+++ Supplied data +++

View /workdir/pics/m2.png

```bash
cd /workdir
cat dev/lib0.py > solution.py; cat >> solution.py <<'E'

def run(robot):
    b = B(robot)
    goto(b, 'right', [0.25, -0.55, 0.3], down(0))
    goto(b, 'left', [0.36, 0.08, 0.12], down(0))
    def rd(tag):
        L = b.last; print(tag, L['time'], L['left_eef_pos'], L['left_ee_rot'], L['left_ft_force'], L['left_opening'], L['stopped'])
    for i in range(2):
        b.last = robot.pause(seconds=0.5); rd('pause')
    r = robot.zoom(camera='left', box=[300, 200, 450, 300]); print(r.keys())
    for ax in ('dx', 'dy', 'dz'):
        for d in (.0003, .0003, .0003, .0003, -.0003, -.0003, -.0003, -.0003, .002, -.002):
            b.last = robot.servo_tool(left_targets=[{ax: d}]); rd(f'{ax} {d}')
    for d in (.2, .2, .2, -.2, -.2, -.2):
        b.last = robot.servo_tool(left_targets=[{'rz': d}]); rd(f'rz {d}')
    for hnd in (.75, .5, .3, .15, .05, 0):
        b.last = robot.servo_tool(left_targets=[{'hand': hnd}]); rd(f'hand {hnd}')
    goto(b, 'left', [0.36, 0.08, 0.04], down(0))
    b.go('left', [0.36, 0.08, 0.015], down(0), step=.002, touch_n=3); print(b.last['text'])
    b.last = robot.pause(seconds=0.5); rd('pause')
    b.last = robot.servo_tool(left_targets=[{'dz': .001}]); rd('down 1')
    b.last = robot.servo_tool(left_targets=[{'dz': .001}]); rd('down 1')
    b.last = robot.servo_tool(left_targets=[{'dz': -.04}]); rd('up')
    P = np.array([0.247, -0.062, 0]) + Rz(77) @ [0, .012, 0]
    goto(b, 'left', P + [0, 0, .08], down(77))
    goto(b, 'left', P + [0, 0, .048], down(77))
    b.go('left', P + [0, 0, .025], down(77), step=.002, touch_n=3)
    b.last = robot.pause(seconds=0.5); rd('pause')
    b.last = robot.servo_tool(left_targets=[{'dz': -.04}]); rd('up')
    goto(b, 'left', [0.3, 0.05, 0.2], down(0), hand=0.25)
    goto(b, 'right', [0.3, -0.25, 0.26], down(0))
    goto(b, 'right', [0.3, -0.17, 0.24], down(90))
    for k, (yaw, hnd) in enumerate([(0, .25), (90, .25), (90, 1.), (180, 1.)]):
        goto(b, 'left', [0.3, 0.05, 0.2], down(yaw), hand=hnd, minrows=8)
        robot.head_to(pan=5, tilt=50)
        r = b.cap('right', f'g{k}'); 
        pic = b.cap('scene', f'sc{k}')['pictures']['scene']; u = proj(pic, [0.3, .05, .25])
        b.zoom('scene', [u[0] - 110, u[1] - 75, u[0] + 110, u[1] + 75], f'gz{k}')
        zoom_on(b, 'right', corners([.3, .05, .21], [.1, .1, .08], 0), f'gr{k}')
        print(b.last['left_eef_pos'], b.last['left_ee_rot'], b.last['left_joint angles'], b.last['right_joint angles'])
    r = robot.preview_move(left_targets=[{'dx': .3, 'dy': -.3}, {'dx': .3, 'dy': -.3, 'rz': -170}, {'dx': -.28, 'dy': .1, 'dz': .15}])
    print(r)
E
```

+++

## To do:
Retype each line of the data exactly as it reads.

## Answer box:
View /workdir/pics/m2.png

```bash
cd /workdir
cat dev/lib0.py > solution.py; cat >> solution.py <<'E'

def run(robot):
    b = B(robot)
    goto(b, 'right', [0.25, -0.55, 0.3], down(0))
    goto(b, 'left', [0.36, 0.08, 0.12], down(0))
    def rd(tag):
        L = b.last; print(tag, L['time'], L['left_eef_pos'], L['left_ee_rot'], L['left_ft_force'], L['left_opening'], L['stopped'])
    for i in range(2):
        b.last = robot.pause(seconds=0.5); rd('pause')
    r = robot.zoom(camera='left', box=[300, 200, 450, 300]); print(r.keys())
    for ax in ('dx', 'dy', 'dz'):
        for d in (.0003, .0003, .0003, .0003, -.0003, -.0003, -.0003, -.0003, .002, -.002):
            b.last = robot.servo_tool(left_targets=[{ax: d}]); rd(f'{ax} {d}')
    for d in (.2, .2, .2, -.2, -.2, -.2):
        b.last = robot.servo_tool(left_targets=[{'rz': d}]); rd(f'rz {d}')
    for hnd in (.75, .5, .3, .15, .05, 0):
        b.last = robot.servo_tool(left_targets=[{'hand': hnd}]); rd(f'hand {hnd}')
    goto(b, 'left', [0.36, 0.08, 0.04], down(0))
    b.go('left', [0.36, 0.08, 0.015], down(0), step=.002, touch_n=3); print(b.last['text'])
    b.last = robot.pause(seconds=0.5); rd('pause')
    b.last = robot.servo_tool(left_targets=[{'dz': .001}]); rd('down 1')
    b.last = robot.servo_tool(left_targets=[{'dz': .001}]); rd('down 1')
    b.last = robot.servo_tool(left_targets=[{'dz': -.04}]); rd('up')
    P = np.array([0.247, -0.062, 0]) + Rz(77) @ [0, .012, 0]
    goto(b, 'left', P + [0, 0, .08], down(77))
    goto(b, 'left', P + [0, 0, .048], down(77))
    b.go('left', P + [0, 0, .025], down(77), step=.002, touch_n=3)
    b.last = robot.pause(seconds=0.5); rd('pause')
    b.last = robot.servo_tool(left_targets=[{'dz': -.04}]); rd('up')
    goto(b, 'left', [0.3, 0.05, 0.2], down(0), hand=0.25)
    goto(b, 'right', [0.3, -0.25, 0.26], down(0))
    goto(b, 'right', [0.3, -0.17, 0.24], down(90))
    for k, (yaw, hnd) in enumerate([(0, .25), (90, .25), (90, 1.), (180, 1.)]):
        goto(b, 'left', [0.3, 0.05, 0.2], down(yaw), hand=hnd, minrows=8)
        robot.head_to(pan=5, tilt=50)
        r = b.cap('right', f'g{k}'); 
        pic = b.cap('scene', f'sc{k}')['pictures']['scene']; u = proj(pic, [0.3, .05, .25])
        b.zoom('scene', [u[0] - 110, u[1] - 75, u[0] + 110, u[1] + 75], f'gz{k}')
        zoom_on(b, 'right', corners([.3, .05, .21], [.1, .1, .08], 0), f'gr{k}')
        print(b.last['left_eef_pos'], b.last['left_ee_rot'], b.last['left_joint angles'], b.last['right_joint angles'])
    r = robot.preview_move(left_targets=[{'dx': .3, 'dy': -.3}, {'dx': .3, 'dy': -.3, 'rz': -170}, {'dx': -.28, 'dy': .1, 'dz': .15}])
    print(r)
E
```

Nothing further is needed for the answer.